Building an AI to predict infrastructure damage from disasters
Achieving infrastructure resilience and early disaster recovery

News Highlights:

  1. Using machine learning, we have built an AI that enables us to predict the damage to each facility due to disasters.
  2. This technology can predict damage regardless of the installation location without special field surveys, using publicly available data on topography, weather, and other factors.
  3. In the future, it is expected to be used for various social infrastructures such as supply pipes, utility poles, bridges, and roads.

Tokyo - April 25, 2024 - NTT Corporation (NTT) has developed for the first time a disaster prediction AI for individual facilities in outdoor communications infrastructure in the event of a disaster. This enables proactive responses necessary for disaster mitigation and early recovery. This technology allows for highly accurate disaster prediction by building a prediction model that learns disaster patterns from facility data that the NTT Group has inspected and repaired in the event of the past disasters. In addition, it can be predicted from publicly available data throughout Japan, making it possible to make predictions regardless of where the facility is installed. The results will be exhibited at the Tsukuba Forum 20241 from May 16-17, 2024. Based on this study, we aim to develop technologies to enable disaster damage prediction of social infrastructure.

1. Background

The infrastructure is built in consideration of disasters such as earthquakes and heavy rain, but it may be damaged in the event of a large-scale disaster. In particular, heavy rain disasters have become more severe in recent years, and there is a possibility that they could get worse. Proactive disaster mitigation and early recovery can be achieved by estimating the scale of the damage based on assumed seismic motions and early forecasts of rainfall and other factors, and by taking measures to prepare for the disaster in advance. To take these measures, it is important to predict the damage to facilities at the appropriate time. However, it was difficult to make a unified disaster prediction for each facility for the infrastructure widely distributed throughout Japan, because damage to facilities is intricately related to environmental conditions such as topography and ground, as well as the intensity of disasters such as rainfall and seismic motions.

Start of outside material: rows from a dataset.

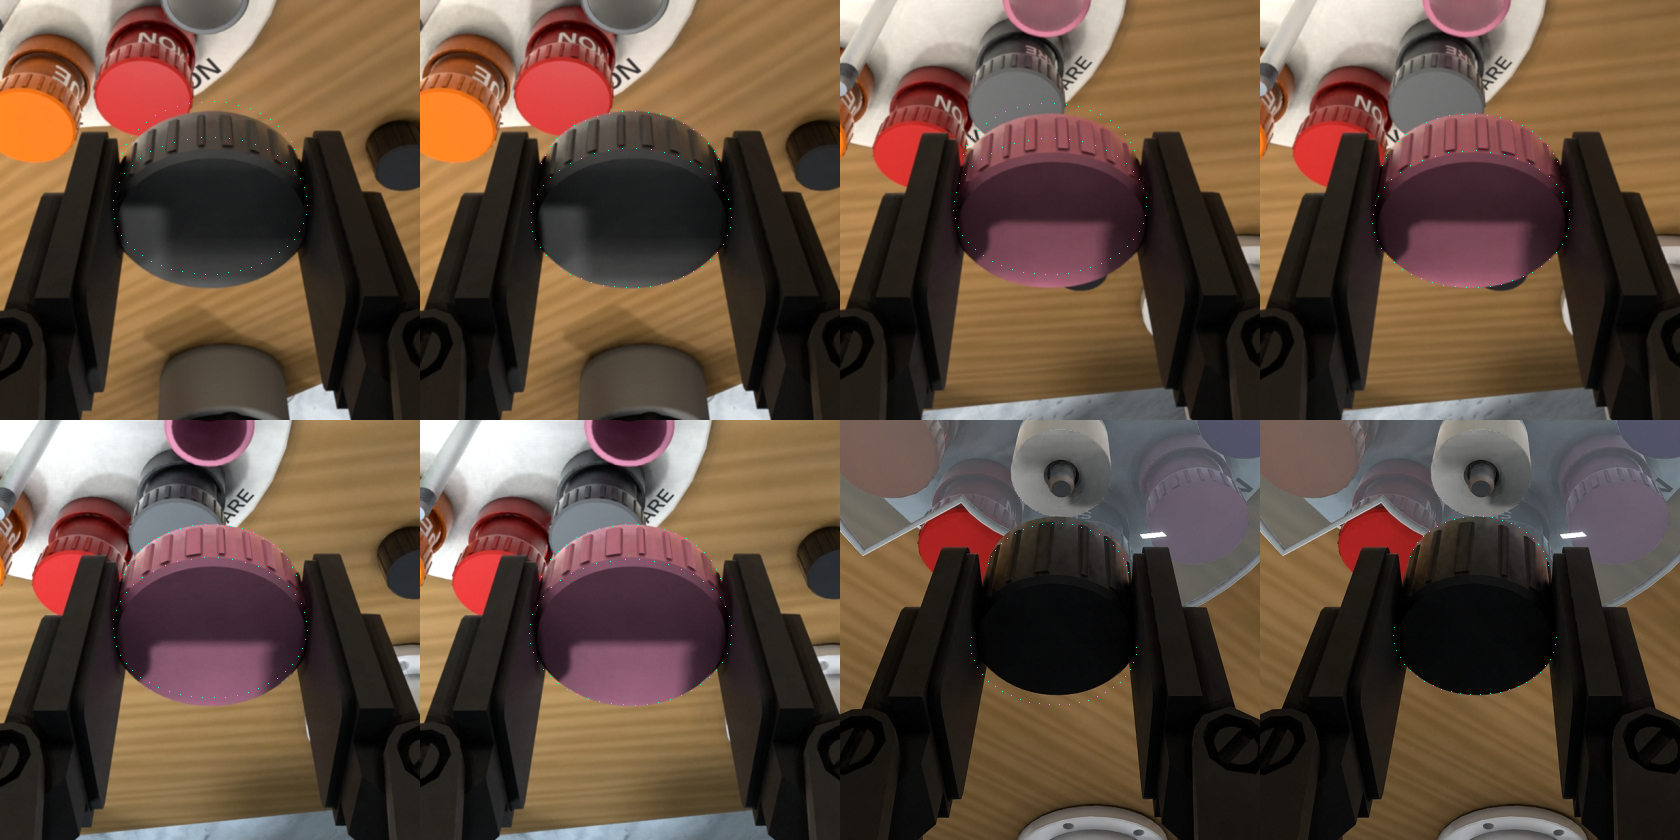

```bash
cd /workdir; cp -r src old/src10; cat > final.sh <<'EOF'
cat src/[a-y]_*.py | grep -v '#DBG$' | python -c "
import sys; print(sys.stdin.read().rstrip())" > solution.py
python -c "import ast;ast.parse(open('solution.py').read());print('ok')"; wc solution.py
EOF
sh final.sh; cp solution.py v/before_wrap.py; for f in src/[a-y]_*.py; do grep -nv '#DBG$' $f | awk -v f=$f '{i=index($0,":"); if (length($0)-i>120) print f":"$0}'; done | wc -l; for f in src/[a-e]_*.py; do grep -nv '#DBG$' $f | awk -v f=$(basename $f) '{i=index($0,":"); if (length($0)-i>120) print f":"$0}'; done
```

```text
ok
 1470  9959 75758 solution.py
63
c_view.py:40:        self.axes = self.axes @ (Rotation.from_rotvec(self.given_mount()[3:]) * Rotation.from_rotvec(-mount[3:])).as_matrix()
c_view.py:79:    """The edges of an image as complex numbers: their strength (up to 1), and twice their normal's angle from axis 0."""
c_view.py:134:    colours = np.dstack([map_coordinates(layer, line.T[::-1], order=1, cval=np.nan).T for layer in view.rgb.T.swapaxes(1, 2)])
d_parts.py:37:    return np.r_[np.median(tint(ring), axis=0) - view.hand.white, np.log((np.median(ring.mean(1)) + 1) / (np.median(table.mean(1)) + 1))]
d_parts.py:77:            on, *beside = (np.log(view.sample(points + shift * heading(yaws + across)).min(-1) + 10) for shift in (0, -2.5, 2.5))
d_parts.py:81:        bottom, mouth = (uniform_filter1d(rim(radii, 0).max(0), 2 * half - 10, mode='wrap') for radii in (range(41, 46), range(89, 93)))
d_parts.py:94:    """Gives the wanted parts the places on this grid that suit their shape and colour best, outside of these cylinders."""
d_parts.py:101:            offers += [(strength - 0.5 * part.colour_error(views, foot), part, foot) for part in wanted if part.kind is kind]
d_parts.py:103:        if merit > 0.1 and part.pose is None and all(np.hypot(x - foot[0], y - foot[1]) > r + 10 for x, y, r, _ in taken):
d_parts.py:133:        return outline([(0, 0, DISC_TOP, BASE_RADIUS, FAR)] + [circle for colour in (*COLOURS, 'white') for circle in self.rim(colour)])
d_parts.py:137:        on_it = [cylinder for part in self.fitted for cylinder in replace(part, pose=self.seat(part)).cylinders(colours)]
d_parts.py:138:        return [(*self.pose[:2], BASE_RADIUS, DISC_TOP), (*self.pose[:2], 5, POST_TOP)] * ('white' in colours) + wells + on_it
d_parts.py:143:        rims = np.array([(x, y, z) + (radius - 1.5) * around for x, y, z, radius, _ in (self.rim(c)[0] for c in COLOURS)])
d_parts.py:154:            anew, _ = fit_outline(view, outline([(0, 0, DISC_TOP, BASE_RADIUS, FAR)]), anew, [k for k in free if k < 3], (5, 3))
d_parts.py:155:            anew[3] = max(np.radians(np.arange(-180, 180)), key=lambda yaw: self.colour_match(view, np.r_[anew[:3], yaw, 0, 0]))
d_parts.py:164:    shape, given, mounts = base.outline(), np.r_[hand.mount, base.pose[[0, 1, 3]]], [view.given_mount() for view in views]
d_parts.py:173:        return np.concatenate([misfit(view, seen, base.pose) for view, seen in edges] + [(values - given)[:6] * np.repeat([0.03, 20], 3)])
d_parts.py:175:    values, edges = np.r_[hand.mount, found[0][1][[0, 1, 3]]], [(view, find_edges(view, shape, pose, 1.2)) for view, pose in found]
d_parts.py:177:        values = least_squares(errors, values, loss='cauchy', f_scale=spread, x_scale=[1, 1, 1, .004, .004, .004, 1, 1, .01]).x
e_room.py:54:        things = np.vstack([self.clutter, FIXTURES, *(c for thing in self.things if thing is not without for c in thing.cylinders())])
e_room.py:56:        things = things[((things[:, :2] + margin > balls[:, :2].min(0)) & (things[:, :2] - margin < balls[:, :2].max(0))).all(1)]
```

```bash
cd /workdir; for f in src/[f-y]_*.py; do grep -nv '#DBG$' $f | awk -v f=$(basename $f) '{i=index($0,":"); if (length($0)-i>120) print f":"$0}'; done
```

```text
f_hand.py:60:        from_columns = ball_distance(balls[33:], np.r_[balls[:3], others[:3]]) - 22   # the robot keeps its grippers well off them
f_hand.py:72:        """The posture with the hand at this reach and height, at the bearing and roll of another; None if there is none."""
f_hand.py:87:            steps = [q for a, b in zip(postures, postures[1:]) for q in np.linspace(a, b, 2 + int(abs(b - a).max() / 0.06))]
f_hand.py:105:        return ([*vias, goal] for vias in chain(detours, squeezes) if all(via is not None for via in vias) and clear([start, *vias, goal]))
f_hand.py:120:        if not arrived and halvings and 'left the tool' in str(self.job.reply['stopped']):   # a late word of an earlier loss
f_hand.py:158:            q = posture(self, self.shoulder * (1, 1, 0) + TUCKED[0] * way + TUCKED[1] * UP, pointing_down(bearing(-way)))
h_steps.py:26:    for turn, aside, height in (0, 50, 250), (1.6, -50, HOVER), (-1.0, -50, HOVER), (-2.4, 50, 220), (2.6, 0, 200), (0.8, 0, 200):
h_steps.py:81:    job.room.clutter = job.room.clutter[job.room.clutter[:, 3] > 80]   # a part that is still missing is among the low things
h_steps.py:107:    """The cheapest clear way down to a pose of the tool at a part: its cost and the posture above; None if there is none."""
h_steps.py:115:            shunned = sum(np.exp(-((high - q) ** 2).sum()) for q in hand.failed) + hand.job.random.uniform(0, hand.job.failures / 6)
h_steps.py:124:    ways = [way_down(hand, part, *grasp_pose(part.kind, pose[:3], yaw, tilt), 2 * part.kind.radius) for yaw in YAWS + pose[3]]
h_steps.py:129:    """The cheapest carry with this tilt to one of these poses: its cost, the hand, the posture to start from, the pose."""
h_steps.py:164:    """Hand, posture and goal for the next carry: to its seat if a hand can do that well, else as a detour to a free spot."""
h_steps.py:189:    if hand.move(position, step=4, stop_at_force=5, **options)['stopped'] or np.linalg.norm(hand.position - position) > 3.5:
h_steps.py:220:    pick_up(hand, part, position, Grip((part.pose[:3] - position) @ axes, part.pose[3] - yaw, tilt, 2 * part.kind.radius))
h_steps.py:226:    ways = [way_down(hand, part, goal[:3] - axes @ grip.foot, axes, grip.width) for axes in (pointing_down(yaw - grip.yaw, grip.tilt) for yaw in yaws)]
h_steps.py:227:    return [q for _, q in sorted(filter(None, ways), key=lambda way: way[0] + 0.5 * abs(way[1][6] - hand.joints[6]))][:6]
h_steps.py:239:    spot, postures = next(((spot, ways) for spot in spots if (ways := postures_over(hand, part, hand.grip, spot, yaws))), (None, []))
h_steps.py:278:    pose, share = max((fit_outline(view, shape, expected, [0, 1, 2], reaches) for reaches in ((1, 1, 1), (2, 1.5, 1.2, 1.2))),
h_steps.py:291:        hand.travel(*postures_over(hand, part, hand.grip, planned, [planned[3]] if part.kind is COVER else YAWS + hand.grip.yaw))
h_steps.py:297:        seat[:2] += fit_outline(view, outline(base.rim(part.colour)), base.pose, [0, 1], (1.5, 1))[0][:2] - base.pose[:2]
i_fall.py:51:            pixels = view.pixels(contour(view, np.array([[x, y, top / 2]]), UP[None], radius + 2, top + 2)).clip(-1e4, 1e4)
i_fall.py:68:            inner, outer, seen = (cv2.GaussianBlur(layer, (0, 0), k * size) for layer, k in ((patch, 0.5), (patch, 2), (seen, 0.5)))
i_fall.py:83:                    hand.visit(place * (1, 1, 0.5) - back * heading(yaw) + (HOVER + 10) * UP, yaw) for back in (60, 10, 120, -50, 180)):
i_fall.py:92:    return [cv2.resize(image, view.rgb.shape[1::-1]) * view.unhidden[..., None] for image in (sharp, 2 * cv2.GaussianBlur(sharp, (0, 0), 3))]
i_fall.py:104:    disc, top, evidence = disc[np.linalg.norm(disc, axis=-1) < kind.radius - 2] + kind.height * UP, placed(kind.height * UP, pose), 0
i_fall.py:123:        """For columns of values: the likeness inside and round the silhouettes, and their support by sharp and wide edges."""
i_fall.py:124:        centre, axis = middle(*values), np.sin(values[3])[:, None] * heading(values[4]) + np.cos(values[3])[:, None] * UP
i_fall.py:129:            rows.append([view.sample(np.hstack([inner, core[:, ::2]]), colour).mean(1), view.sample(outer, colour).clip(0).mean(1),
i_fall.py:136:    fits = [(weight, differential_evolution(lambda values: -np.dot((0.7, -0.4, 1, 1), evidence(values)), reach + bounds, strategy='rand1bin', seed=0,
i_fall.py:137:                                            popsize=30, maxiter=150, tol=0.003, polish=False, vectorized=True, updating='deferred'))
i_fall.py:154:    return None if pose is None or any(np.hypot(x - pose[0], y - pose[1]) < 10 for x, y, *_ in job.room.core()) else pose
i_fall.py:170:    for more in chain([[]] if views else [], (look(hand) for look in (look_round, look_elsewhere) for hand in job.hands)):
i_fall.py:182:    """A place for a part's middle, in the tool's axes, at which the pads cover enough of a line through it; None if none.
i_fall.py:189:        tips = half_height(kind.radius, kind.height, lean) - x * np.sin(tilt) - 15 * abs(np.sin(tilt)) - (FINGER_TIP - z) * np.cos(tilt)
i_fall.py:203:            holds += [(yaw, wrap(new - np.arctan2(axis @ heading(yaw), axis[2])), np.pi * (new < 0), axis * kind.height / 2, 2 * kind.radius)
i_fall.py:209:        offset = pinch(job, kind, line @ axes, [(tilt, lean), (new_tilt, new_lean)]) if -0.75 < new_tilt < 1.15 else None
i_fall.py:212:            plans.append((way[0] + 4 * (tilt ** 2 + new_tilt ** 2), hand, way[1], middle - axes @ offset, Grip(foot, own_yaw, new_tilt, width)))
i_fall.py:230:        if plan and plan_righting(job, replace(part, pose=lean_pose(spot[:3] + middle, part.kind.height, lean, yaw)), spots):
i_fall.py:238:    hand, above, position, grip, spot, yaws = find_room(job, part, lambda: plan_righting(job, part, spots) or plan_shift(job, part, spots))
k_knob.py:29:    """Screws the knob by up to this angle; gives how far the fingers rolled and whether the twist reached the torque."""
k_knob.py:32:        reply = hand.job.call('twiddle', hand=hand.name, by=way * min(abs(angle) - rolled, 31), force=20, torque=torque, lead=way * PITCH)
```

2. Key points of the research results and the technologies

NTT has built an AI for disaster prediction that solves these problems by combining NTT Group's past data on damage to communications infrastructure in various regions with publicly available data on topography, weather, and other factors (Figure 1). This unique technology was developed by independently analyzing areas prone to damage using facility data from all over Japan. The three technologies we have established so far are shown in Figure 2. All these technologies have an accuracy rate of around 90% and can accurately predict damage to individual facilities throughout Japan without the special field surveys.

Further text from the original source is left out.